Return val in hex format with a wordlength of nbits in two’s complement format. The built-in hex function returns args < 0 as negative values. When val >= 2**nbits, it is “wrapped” around to the range 0 … 2**nbits-1

Parameters:
  • val (integer) – The value to be converted in decimal integer format.

  • nbits (integer) – The wordlength

Return type:

A string in two’s complement hex format

pyfda.libs.pyfda_fix_lib.qstr(text)[source]

carefully replace qstr() function - only needed for Py2 compatibility

pyfda.libs.pyfda_fix_lib.quant_coeffs(coeffs: iterable, Q, recursive: bool = False, out_frmt: str = '') ndarray[source]

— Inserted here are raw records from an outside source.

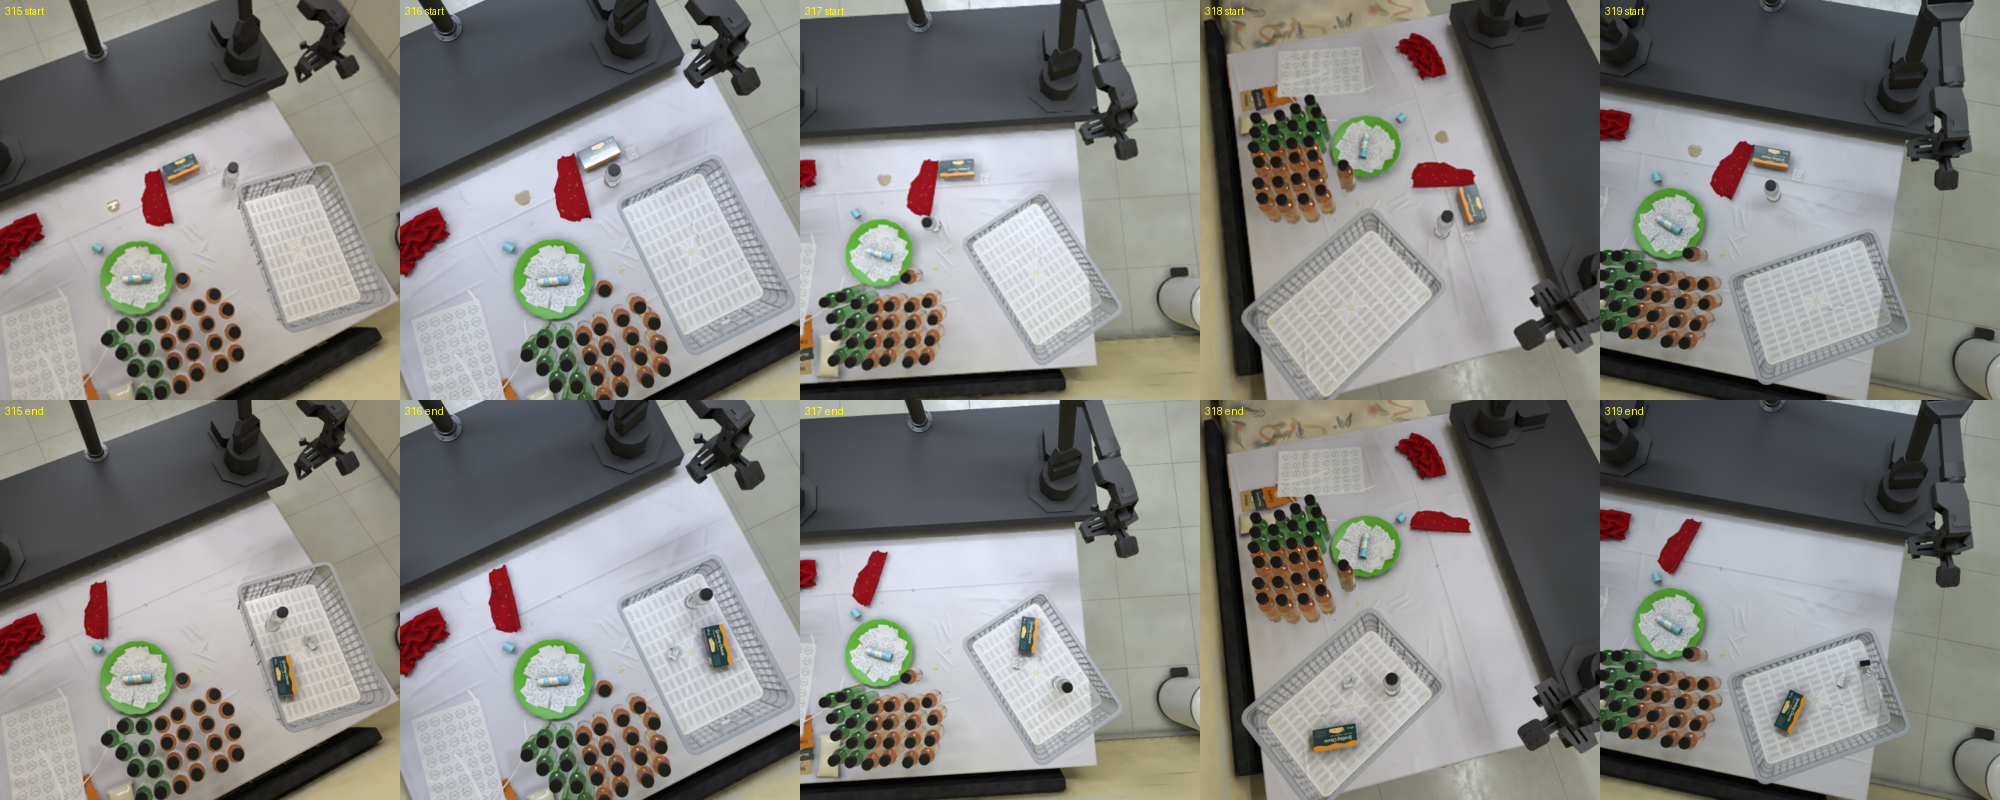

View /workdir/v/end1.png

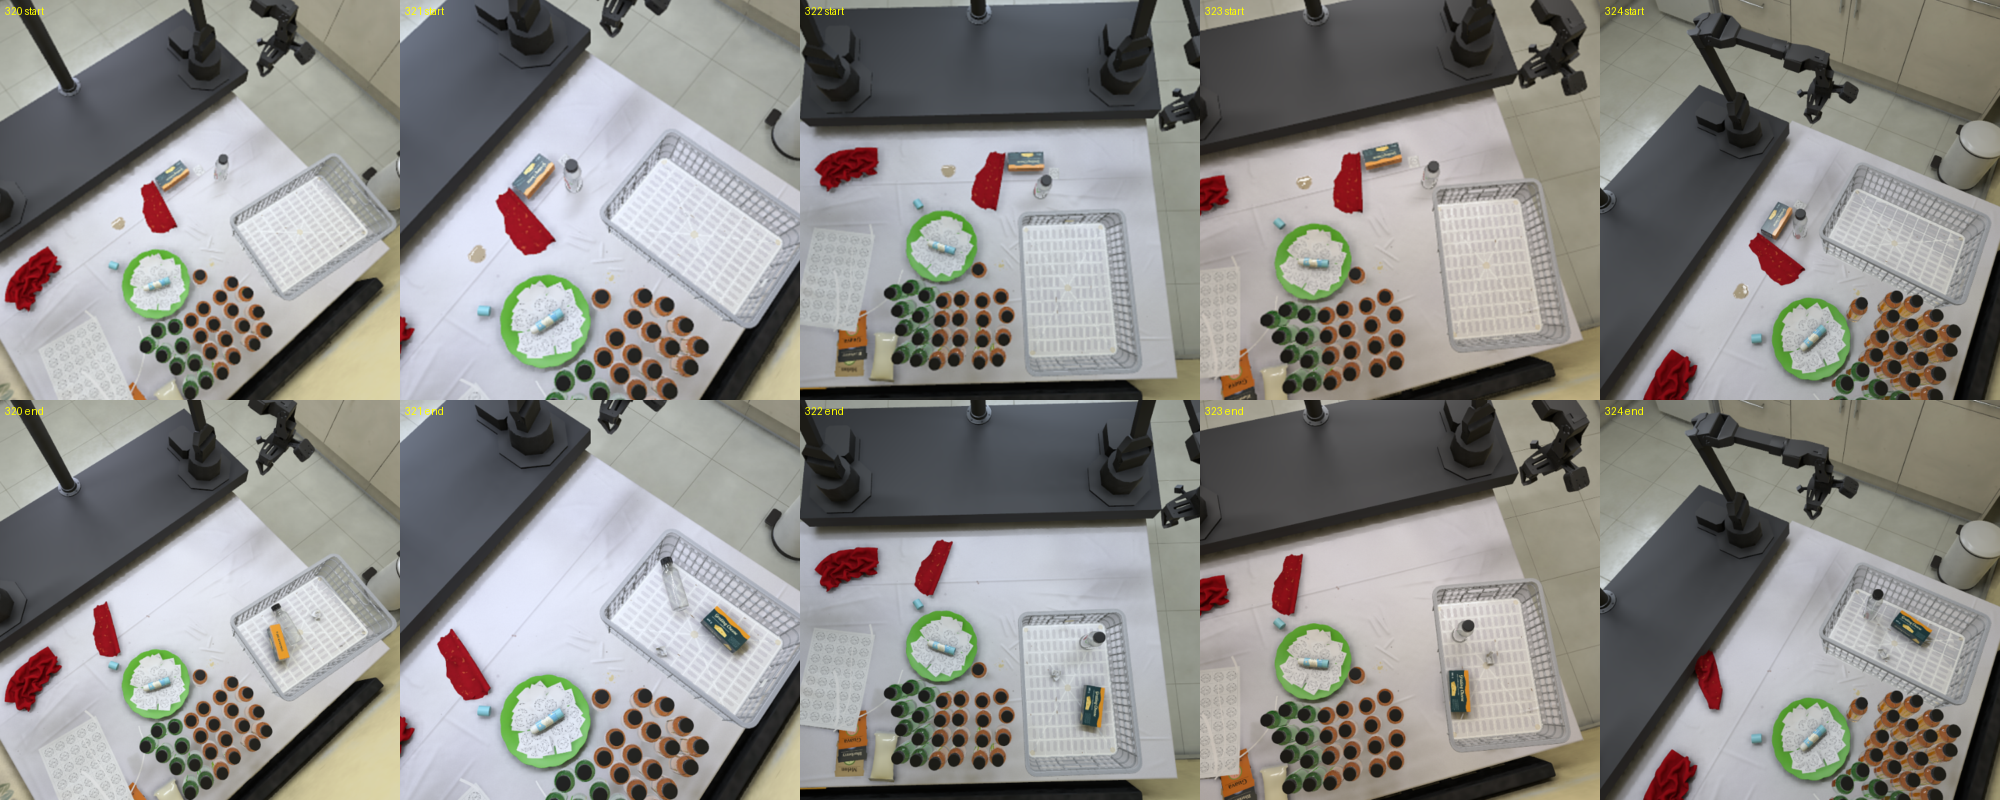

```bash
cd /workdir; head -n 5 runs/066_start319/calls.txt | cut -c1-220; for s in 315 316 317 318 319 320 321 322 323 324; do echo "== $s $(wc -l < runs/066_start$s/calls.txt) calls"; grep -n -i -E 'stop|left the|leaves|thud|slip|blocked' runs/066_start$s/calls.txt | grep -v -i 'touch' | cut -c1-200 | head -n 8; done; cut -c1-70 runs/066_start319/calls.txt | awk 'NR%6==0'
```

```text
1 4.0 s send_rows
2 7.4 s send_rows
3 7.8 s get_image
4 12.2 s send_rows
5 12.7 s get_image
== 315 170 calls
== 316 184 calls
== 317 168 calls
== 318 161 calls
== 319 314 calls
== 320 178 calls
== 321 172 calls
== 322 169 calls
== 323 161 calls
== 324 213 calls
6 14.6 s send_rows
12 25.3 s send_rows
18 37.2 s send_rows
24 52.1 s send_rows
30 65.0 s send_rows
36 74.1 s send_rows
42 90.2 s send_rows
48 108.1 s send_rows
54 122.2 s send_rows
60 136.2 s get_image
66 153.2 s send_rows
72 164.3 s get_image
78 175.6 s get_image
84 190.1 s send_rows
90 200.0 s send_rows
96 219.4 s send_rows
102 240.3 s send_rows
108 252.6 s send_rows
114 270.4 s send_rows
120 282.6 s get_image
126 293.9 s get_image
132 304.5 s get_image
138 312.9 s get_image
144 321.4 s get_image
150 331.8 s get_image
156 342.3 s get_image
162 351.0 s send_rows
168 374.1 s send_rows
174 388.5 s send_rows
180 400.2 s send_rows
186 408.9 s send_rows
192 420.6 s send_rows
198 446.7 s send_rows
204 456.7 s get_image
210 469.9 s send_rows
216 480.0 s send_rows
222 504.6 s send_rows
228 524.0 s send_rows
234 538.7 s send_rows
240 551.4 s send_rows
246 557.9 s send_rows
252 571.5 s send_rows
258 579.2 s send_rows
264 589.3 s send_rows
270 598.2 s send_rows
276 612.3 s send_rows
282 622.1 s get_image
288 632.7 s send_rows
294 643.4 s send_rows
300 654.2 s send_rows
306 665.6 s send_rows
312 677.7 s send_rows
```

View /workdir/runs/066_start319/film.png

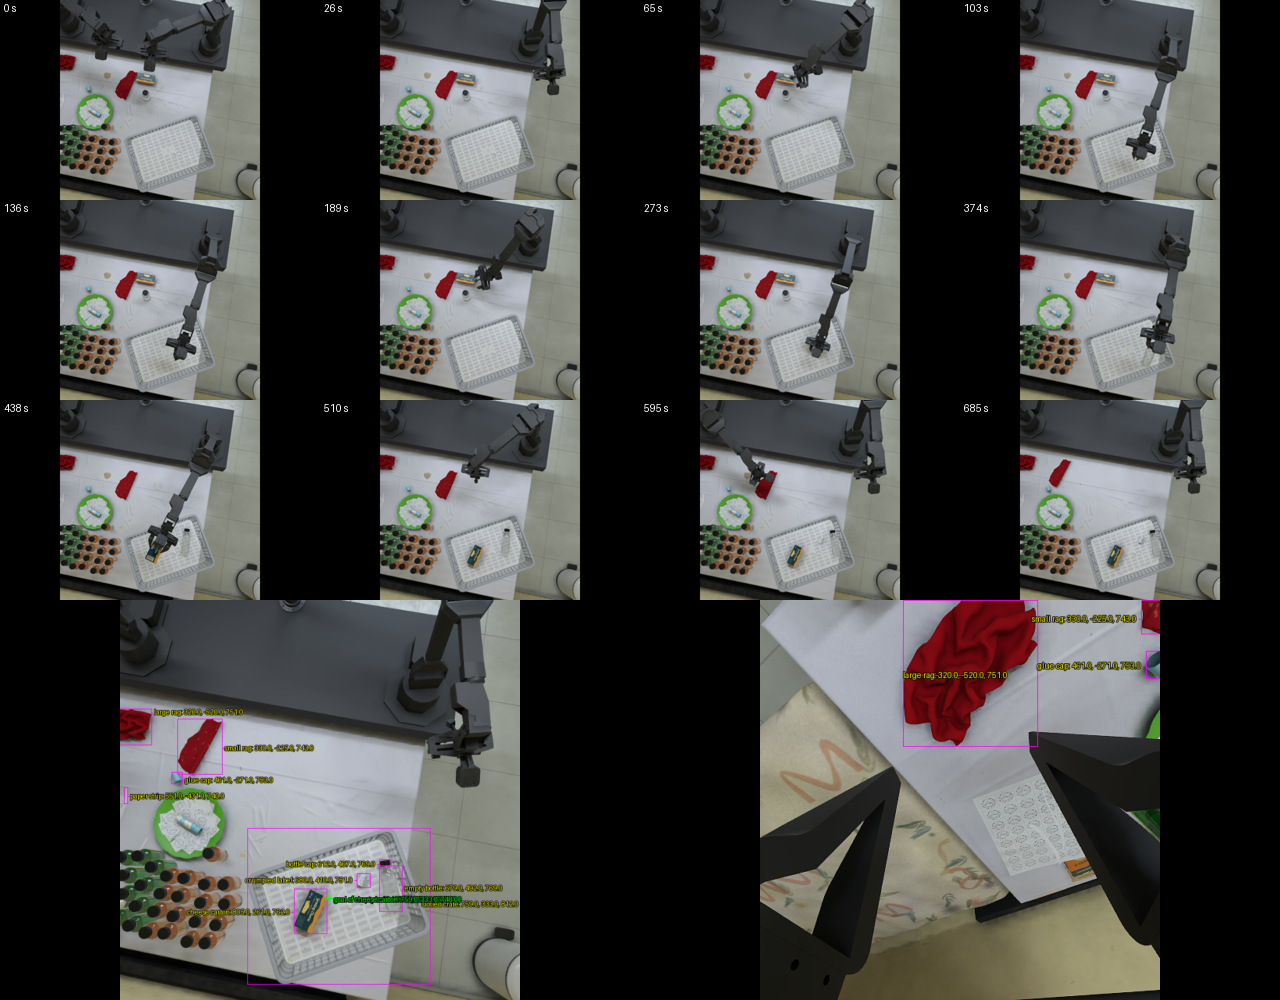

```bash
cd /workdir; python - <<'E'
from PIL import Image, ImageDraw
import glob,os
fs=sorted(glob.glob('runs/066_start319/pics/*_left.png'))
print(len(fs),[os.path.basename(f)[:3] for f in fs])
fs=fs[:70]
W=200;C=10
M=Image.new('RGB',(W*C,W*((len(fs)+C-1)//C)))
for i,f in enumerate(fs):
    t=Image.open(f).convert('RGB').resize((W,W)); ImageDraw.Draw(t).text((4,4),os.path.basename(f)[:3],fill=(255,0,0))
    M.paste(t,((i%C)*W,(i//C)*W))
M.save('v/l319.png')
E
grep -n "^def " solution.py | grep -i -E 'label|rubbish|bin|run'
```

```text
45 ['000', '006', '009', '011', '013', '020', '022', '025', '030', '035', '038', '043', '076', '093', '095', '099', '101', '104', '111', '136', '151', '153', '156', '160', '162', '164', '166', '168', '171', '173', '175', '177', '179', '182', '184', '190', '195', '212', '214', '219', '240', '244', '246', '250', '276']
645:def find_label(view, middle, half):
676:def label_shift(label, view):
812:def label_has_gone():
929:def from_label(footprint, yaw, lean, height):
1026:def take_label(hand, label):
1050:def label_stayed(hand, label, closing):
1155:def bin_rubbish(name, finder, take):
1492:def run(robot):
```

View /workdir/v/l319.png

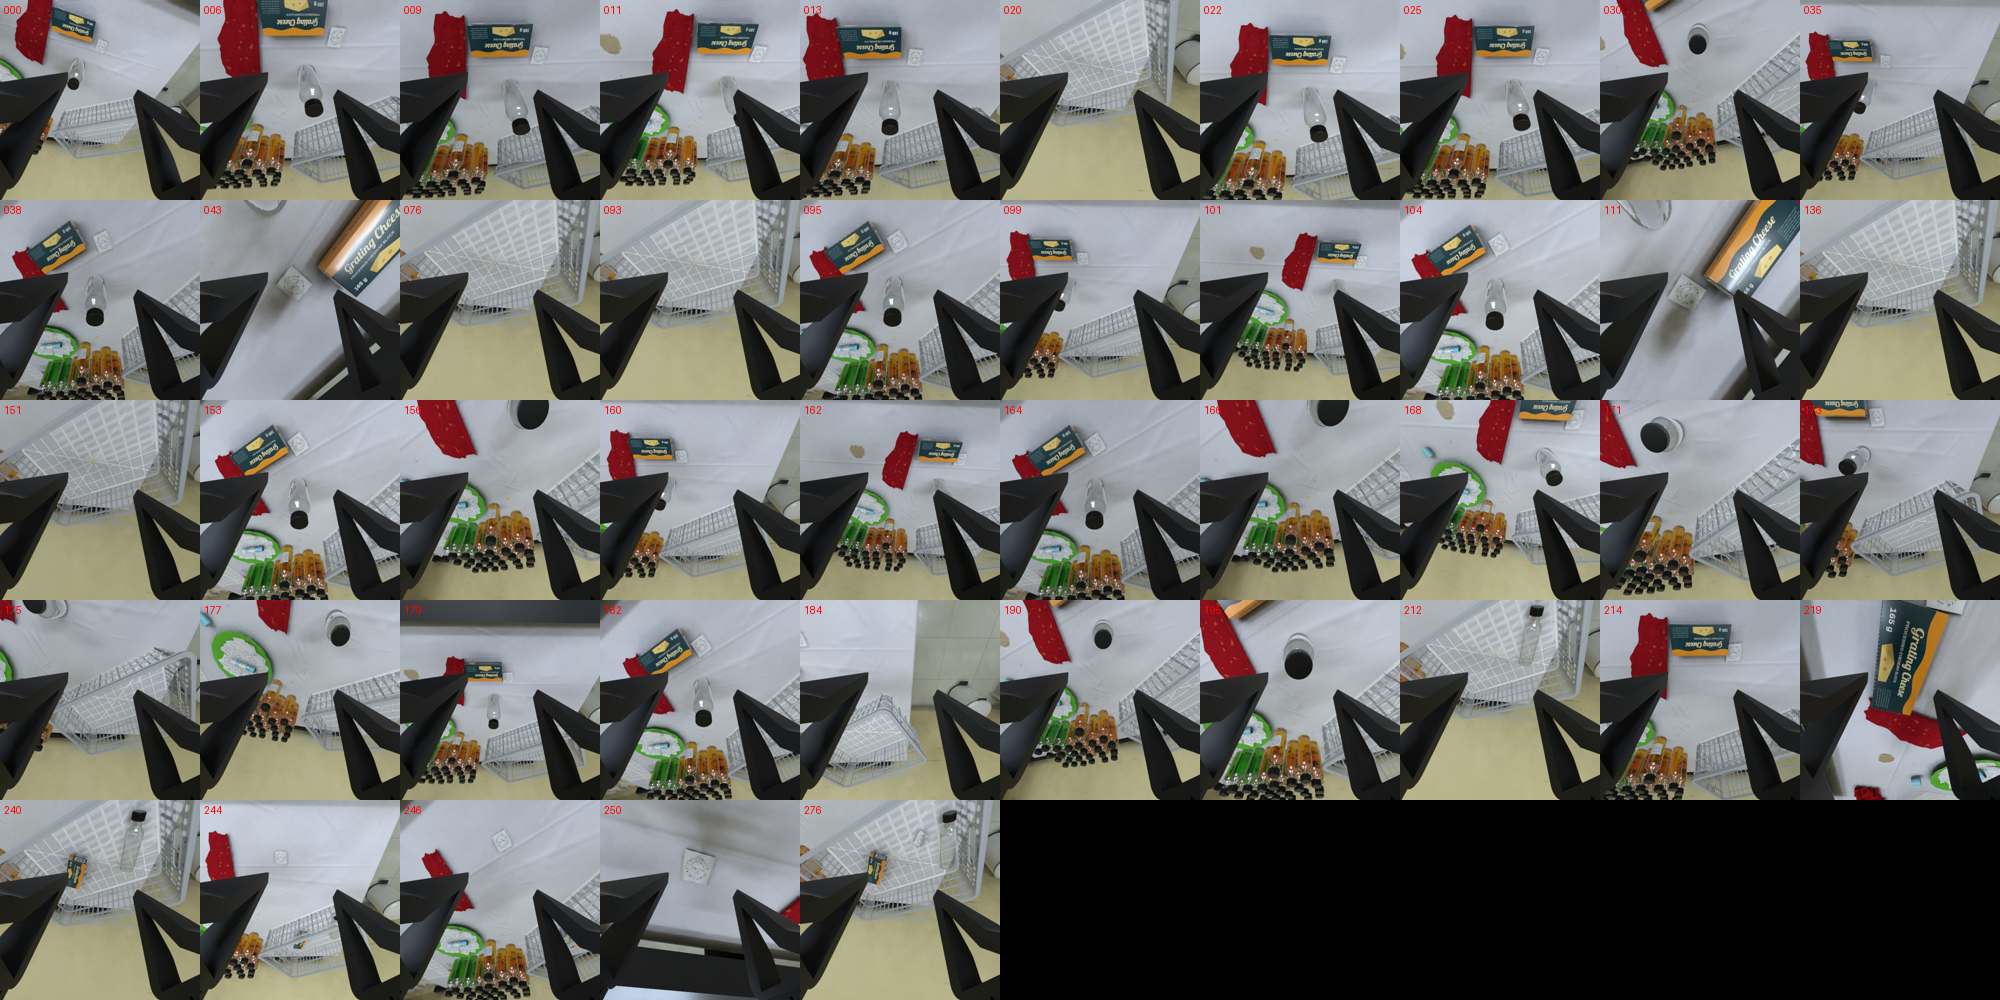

Quantize the coefficients, scale and convert them to a list of integers, using the quantization settings of Fixed() instance Q and global setting fb.fil[0][‘qfrmt’] (‘qfrac’ or ‘qint’) and fb.fil[0][‘fx_sim’] (True or False)

Parameters:
  • coeffs (iterable) – An iterable of coefficients to be quantized

  • Q (object) – Instance of Fixed object containing quantization dict q_dict

  • recursive (bool) – When False (default), process all coefficients. When True, The first coefficient is ignored (must be 1)

  • out_frmt (str) – Output quantization format (“qint” or “qfrac”). When nothing is specified, use the global setting from fb.fil[0][‘qfrmt’].

Returns:

  • A numpy array of integer coeffcients, quantized and scaled with the

  • settings of the quantization object dict.